Женщина кивнула и для порядка взвыла:
– Ой, горе какое! Горе-е-е! Не стало кормильца моего-о-о!
– Будьте мужественны, – сказал я, испытывая ни с чем не сравнимое чувство гадливости, повернулся и быстро подошел к слесарю. Глаза его были широко раскрыты, подбородок мелко дрожал. Я затолкал тряпку поглубже ему в рот, взял под локоть и повел к гаражу напрямик, по картофельной ботве.
Гаражные ворота не были заперты. Я открыл одну створку, втолкнул в гараж слесаря и, сжав в кулаке его кучерявые волосы, показал на «шестерку».
– Узнаешь, свинья, машину? Проглотил наживку? Раскололся? Теперь я представлюсь: я капитан милиции Вацура, уголовный розыск! – и на мгновение раскрыл перед его безумными глазами красное разрешение на право хранения помпового ружья.
Слесарь замычал, стал крутить головой.

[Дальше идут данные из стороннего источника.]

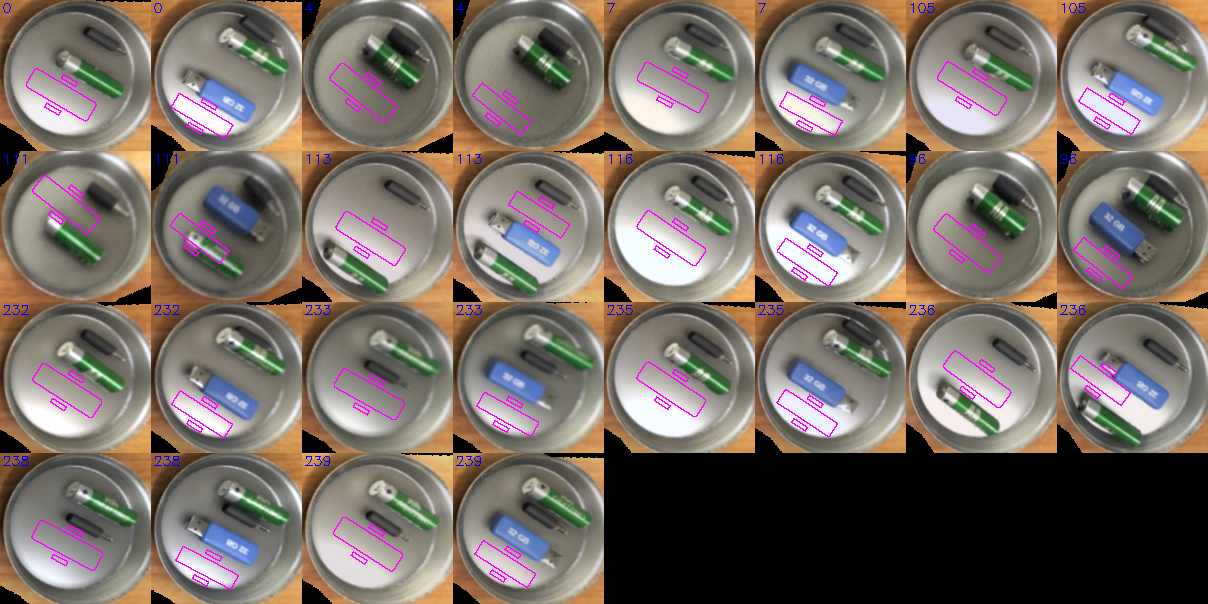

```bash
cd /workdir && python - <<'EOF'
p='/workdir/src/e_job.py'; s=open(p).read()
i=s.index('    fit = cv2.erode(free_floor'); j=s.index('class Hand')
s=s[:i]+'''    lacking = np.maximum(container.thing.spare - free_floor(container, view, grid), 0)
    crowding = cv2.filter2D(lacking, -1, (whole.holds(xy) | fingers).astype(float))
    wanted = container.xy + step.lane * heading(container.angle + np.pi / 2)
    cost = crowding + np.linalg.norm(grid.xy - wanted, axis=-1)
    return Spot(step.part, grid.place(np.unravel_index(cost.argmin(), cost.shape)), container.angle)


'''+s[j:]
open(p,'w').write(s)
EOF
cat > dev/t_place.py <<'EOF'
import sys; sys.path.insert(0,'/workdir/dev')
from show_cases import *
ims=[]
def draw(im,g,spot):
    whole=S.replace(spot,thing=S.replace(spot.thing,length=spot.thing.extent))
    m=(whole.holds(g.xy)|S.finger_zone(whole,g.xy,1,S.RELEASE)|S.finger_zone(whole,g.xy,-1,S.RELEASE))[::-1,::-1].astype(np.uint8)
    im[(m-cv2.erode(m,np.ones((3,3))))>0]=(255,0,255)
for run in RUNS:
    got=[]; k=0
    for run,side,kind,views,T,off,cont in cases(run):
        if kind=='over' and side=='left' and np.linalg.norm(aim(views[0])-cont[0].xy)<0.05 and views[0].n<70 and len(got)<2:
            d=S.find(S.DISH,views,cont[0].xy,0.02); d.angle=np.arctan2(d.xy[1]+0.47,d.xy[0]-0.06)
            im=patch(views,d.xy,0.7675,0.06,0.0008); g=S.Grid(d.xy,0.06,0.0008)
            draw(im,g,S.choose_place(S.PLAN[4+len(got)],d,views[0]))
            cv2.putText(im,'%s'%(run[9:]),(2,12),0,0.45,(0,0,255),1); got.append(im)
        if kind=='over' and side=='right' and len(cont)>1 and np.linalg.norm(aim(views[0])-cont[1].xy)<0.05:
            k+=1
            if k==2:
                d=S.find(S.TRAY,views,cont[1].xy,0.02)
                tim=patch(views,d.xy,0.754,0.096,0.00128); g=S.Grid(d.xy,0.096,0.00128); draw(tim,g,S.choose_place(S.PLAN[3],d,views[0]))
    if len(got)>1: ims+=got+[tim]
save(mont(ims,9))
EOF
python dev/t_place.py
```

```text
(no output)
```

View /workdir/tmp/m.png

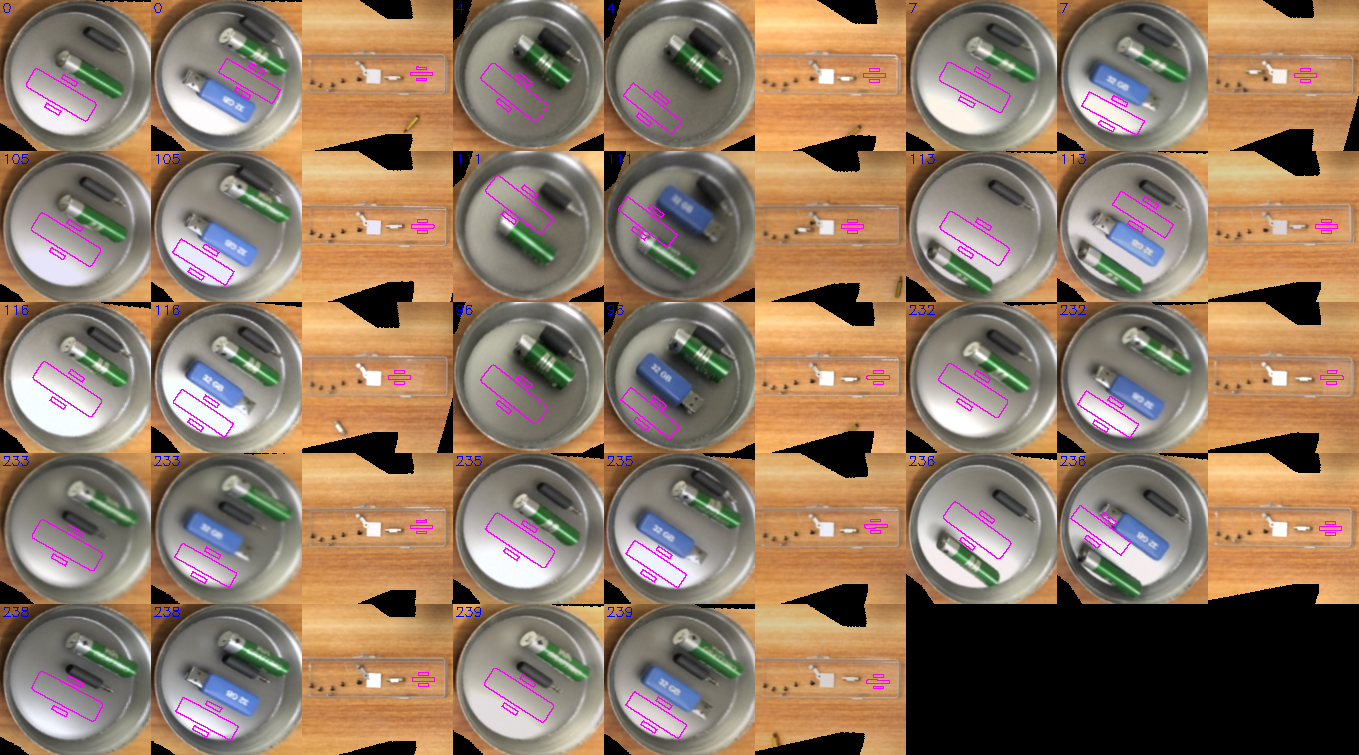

Я схватил его за грудки и кинул на каменную стену. Он прилип к ней, как медуза, и стал медленно оседать на пол.
– Сейчас, мразь, я отвезу тебя к следователю, – спокойным голосом сказал я, осматривая машину. Виктор успел отрихтовать и закрасить раму, но крыло осталось мятым. – Следователю ты расскажешь все, что тебе известно про наркотики и про свои связи с братками. Потом пару лет ты будешь гнить в переполненном следственном изоляторе, ожидая суда, где тебя в первый же день опустят рецидивисты. Потом тебе дадут срок, лет семь, не меньше, и без надежды на амнистию ты будешь его отматывать где-нибудь в николаевских степях. И выйдешь оттуда полным дебилом.